Thursday, January 24, 2013

love poem


Poetry

            Poems have a tendency to seem boring and overly long to people who are not used to reading them.  Some poems seem to make no sense whatsoever, having random words scattered over a page in no particular order.  Some poems are happy, some are sad, some are simple, and some are complex.  Usually a poem will evoke some kind of emotional response in the reader, and this could range from disgust to laughter to fear.  “Love,” by Anonymous, is an example of an interesting poem containing flowery phrases that end in irony and evoking laughter by using rhyme and rhythm in an unexpected way.

            When I started reading this poem, I thought it would be the usual type of love poetry. 

“There’s the wonderful love of a beautiful maid

And the love of a staunch true man

And the love of a baby that’s unafraid”

 The poet used figurative language to prompt the reader into imagining the way a beautiful maid and a true man might fall in love.  The comparison of the beautiful maid and the true man is a simile, because they are similar in the way they are described and in the way they are presumed to be capable of love.  I certainly found myself envisioning a couple embracing and I was thinking about what comes next.  Naturally, a baby would follow a couple who are in love, and so the poem went.  After reading those first three lines I thought the poem was nice and pretty and I had a lovely picture in my head. 
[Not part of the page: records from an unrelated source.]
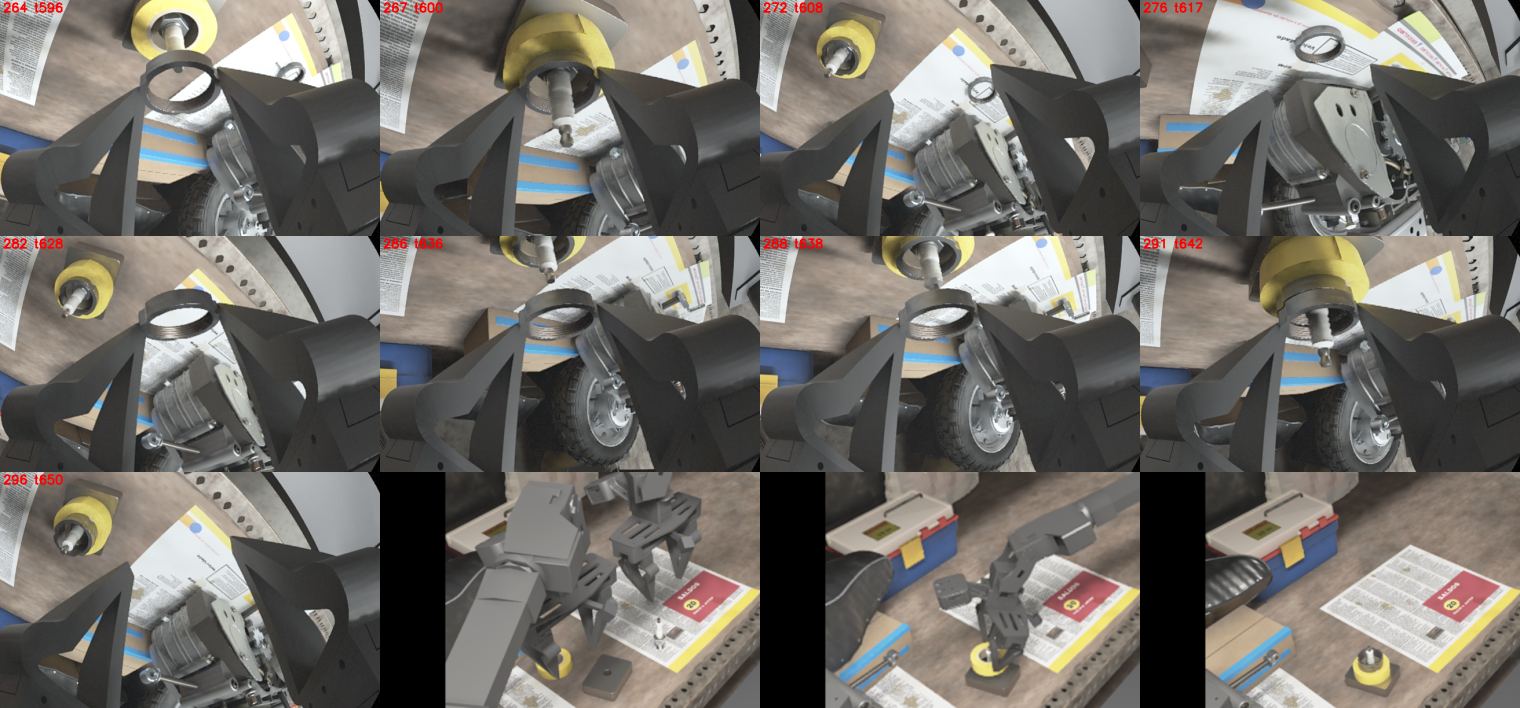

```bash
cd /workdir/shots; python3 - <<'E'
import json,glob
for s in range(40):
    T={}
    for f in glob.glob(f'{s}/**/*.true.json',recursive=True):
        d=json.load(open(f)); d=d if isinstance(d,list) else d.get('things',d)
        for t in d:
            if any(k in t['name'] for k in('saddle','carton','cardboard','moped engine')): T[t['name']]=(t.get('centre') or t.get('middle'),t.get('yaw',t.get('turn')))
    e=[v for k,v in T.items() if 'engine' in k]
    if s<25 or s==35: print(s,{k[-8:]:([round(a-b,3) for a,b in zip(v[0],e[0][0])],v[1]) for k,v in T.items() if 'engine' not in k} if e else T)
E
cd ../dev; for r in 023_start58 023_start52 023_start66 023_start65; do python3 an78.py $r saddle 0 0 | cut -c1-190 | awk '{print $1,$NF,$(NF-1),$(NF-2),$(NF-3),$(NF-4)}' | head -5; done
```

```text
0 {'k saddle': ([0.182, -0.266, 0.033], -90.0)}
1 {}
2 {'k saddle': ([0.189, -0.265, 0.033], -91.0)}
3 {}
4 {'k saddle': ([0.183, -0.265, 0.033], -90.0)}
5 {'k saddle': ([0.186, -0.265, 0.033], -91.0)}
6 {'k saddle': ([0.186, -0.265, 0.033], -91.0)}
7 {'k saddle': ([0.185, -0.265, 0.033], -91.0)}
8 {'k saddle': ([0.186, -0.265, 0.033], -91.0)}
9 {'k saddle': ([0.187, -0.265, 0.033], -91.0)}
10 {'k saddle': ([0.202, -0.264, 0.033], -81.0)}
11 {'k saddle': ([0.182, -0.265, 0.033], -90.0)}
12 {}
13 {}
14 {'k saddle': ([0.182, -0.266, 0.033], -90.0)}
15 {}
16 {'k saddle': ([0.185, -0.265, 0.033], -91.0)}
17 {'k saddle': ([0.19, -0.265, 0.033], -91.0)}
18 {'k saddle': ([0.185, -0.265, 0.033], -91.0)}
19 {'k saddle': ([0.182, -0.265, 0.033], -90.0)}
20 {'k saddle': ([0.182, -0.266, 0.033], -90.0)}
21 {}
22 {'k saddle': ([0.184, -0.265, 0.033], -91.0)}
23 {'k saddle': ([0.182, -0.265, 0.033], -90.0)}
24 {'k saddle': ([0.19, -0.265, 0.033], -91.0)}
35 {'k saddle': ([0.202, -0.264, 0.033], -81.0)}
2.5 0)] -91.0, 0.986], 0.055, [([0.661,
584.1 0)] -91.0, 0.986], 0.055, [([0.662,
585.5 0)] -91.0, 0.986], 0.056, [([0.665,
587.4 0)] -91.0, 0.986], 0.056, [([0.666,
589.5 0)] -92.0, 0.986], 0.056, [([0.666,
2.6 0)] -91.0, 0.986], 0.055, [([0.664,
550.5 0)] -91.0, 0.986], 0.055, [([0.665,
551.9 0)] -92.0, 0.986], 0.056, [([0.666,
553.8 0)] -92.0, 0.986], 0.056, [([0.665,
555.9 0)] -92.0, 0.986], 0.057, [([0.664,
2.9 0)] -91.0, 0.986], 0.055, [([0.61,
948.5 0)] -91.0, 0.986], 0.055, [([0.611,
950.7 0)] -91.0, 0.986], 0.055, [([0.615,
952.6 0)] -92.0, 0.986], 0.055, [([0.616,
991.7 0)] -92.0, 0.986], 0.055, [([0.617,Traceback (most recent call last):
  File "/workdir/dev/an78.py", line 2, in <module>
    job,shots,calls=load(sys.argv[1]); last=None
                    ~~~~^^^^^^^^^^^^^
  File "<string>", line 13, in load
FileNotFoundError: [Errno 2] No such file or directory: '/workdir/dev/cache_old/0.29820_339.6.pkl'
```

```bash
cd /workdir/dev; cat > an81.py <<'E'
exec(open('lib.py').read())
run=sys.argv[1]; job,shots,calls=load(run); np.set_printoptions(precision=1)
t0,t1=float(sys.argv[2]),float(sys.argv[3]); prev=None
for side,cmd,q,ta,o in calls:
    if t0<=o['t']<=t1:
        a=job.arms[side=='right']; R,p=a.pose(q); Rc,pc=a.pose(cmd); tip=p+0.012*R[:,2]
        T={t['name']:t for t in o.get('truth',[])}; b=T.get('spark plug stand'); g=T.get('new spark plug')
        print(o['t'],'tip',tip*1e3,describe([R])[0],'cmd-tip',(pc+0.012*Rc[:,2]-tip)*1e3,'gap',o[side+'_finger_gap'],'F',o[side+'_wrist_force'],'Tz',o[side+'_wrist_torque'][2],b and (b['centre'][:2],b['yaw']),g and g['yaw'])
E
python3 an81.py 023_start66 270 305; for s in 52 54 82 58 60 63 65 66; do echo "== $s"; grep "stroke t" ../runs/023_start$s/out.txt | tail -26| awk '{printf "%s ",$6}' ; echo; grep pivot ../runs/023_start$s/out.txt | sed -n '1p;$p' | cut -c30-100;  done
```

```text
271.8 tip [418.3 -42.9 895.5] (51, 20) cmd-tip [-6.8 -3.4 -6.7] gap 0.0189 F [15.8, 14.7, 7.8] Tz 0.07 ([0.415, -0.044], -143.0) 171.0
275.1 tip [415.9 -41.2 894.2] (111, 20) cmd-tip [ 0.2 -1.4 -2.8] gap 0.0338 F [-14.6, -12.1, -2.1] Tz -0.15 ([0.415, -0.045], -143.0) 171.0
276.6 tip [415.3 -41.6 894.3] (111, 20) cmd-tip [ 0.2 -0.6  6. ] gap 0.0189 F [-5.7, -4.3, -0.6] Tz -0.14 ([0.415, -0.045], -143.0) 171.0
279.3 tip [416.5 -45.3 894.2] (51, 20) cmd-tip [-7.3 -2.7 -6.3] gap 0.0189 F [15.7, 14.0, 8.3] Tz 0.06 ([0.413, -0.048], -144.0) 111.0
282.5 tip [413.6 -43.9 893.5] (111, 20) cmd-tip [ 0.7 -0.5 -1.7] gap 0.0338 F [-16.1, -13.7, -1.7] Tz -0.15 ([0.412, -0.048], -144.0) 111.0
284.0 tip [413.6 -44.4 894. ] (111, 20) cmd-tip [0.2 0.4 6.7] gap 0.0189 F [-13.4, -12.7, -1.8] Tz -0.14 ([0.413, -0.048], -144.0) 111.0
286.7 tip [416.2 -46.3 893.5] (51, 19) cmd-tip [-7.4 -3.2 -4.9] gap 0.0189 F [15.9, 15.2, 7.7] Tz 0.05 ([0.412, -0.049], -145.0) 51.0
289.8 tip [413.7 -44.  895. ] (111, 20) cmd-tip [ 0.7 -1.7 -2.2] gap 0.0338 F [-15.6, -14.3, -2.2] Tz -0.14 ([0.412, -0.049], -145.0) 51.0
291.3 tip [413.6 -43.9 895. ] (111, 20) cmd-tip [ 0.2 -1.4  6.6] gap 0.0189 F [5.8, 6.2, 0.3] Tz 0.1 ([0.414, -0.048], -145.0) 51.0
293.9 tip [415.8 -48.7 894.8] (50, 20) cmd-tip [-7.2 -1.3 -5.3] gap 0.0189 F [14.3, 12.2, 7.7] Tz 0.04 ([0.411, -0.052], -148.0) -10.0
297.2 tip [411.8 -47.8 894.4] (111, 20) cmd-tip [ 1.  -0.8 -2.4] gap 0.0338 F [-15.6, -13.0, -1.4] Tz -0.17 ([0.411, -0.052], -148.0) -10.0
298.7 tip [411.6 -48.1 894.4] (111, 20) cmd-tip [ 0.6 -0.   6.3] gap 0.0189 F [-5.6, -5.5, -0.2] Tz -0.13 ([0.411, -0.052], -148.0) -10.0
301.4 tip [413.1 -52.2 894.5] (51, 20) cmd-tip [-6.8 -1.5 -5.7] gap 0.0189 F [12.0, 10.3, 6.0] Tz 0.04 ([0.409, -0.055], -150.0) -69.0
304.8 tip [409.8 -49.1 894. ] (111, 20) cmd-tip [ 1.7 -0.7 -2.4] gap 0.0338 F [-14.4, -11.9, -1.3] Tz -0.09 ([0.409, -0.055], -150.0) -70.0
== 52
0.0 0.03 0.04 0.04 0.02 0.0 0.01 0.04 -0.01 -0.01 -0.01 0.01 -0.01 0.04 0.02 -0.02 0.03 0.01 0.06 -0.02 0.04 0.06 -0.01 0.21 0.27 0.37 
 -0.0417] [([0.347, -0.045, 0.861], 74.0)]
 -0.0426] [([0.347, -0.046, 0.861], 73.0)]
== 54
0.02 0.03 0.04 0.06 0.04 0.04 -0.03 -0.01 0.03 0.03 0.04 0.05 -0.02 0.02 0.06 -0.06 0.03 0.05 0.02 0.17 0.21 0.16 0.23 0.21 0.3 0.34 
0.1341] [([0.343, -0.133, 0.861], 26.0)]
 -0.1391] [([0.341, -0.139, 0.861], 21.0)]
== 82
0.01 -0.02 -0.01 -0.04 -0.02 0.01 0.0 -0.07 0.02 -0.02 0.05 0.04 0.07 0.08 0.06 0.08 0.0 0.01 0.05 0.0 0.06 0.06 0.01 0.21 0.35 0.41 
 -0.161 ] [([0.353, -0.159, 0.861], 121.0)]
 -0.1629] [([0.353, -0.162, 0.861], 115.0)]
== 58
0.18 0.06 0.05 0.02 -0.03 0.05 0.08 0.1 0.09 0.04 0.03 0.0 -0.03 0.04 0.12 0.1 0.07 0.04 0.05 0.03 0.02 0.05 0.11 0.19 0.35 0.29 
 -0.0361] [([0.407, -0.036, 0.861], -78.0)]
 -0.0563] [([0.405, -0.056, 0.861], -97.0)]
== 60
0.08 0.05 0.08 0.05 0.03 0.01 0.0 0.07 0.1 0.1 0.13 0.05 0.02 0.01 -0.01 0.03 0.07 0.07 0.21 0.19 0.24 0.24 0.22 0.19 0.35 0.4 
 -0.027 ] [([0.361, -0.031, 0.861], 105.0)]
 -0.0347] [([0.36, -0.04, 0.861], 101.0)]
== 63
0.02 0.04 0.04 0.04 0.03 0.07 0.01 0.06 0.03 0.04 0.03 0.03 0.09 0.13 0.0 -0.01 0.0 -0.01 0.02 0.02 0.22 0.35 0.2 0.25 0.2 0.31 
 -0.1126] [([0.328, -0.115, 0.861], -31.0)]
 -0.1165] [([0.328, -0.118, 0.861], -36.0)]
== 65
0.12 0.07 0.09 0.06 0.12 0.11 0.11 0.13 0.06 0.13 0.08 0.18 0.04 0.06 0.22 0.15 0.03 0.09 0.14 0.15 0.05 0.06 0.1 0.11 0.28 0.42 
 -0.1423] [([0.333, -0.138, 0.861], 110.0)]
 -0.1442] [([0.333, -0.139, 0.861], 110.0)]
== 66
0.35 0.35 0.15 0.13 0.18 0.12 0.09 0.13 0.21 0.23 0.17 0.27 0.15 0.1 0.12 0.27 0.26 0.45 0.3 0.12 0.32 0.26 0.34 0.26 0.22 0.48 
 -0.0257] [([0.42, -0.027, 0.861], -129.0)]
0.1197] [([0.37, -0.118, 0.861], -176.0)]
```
Of course, when I read the last line I understood the irony.  The poet compares “the most wonderful love” to the love of “one dead drunk for another," which is a metaphor because these two things are not usually thought of together.  My mental image of the handsome couple with a baby was replaced by two dirty, stinking men holding each other up at a bar.  Perhaps these two drunks have similar problems in their lives that they are trying to drink away.  Does one drunk have love for another drunk?  Only in the instant they look into each other’s bleary eyes and recognize a kindred spirit. 

“Love” uses rhymes and rhythm to keep the reader hooked to the very last line.

“But the most wonderful love, the Love of all loves,
            Even greater than the love of Mother
            Is the infinite, tenderest, passionate love
            Of one dead drunk for another”

The rhymes are obvious, and the rhythm is easily figured out.  This would be a great poem to use as a toast in a bar or at a bachelor party.  I believe the whole thing is meant to be a joke, or a trick for the reader.  If I was not laughing at the last line, I would definitely be disappointed in what was promising to be a great love poem.

            Is the theme of this poem love?  It is true that love can be found everywhere and in everything and everyone.  I suppose love can even be found in a dumpy bar between two lost souls.  Maybe the two drunks are looking for love in the bottom of their bottles.  I can only hope they find it.